FIG 3.

p17 and SIV MA induce CXCR2-mediated B cell migration. (A and B) Transwell migration assay of B cells in response to PBS (NT), IL-8, p17, or SIV MA at the indicated concentrations. Bars represent the means ± the SD of three independent experiments performed in duplicate. Statistical analysis was performed by one-way ANOVA, and a Bonferroni's post test was used to compare data (***, P < 0.001). (C and D) Transwell migration assay of B cells in response to the indicated treatments. B cells were stimulated for 90 min at 37°C with PBS (NT) or pretreated for 1 h at 37°C with 50 μg of MAb to CXCR1, MAb to CXCR2, or Ctrl MAb/ml and then stimulated for 90 min at 37°C with p17 or SIV MA (100 ng/ml). Bars represent the means ± the SD of three independent experiments performed in duplicate.

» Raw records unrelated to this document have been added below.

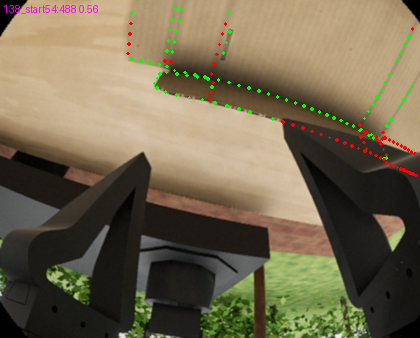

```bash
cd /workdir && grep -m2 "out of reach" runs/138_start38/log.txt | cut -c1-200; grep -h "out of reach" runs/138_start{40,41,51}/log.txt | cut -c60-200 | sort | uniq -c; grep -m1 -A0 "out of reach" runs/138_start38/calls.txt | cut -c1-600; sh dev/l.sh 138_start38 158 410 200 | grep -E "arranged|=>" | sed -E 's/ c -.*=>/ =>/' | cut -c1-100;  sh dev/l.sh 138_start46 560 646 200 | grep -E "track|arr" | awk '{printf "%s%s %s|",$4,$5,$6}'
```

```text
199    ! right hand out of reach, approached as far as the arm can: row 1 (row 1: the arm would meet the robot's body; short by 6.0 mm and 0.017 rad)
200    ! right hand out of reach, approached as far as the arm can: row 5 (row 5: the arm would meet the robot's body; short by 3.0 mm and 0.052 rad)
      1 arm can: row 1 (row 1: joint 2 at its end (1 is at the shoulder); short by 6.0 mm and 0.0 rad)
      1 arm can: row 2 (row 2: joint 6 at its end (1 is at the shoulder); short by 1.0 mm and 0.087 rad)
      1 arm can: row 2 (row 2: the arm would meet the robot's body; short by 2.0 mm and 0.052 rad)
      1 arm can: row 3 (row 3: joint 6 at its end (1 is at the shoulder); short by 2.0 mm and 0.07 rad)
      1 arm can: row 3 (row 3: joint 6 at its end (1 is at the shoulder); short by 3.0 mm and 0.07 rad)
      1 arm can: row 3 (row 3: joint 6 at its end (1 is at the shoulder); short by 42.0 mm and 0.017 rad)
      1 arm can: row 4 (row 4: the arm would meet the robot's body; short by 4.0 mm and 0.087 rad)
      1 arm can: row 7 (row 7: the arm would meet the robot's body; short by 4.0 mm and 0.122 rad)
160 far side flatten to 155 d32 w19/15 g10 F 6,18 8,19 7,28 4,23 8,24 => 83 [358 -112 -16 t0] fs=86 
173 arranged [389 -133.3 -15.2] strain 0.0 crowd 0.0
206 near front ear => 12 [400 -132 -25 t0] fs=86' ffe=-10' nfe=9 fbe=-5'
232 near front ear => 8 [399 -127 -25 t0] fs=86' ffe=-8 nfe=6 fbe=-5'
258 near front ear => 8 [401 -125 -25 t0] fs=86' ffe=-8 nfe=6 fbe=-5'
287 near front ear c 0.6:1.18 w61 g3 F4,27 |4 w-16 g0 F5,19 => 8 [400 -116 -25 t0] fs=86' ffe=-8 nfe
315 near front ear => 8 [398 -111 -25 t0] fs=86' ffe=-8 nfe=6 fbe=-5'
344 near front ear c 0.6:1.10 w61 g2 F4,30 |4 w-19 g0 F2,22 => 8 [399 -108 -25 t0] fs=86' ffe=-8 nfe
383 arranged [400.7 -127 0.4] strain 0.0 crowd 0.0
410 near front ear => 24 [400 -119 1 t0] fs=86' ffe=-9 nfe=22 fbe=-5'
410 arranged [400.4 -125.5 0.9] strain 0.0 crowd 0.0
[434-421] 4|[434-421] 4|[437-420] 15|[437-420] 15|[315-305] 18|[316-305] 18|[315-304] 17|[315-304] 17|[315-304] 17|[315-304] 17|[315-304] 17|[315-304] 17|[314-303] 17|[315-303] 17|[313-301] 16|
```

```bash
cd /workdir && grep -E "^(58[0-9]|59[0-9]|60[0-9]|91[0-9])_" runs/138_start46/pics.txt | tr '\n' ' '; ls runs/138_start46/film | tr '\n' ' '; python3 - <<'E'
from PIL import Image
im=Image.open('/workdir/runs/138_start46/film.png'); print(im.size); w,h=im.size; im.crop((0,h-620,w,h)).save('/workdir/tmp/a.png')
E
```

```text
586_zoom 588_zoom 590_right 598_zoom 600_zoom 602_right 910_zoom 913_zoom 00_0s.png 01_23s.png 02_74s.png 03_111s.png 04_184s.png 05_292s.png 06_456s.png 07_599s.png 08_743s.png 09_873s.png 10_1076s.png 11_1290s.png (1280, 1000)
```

Statistical analysis was performed by one-way ANOVA, and a Bonferroni's post-test was used to compare data (*, P < 0.05; **, P < 0.01). (E) Transwell migration assay of B cells nucleoporated with CXCR2 siRNAs or with scr siRNAs in response to the indicated treatments. Bars represent the means ± the SD of three independent experiments performed in duplicate. Statistical analysis was performed by using a paired two-tailed Student t test (**, P < 0.01). (F) Transwell migration assay of Jurkat cells transfected with pEGFP-N3 or pEGFP-N3-CXCR2 in response to the indicated treatments. Bars represent the means ± the SD of three independent experiments performed in duplicate. Statistical analysis was performed by one-way ANOVA, and a Bonferroni's post test was used to compare data (**, P < 0.01; ***, P < 0.001).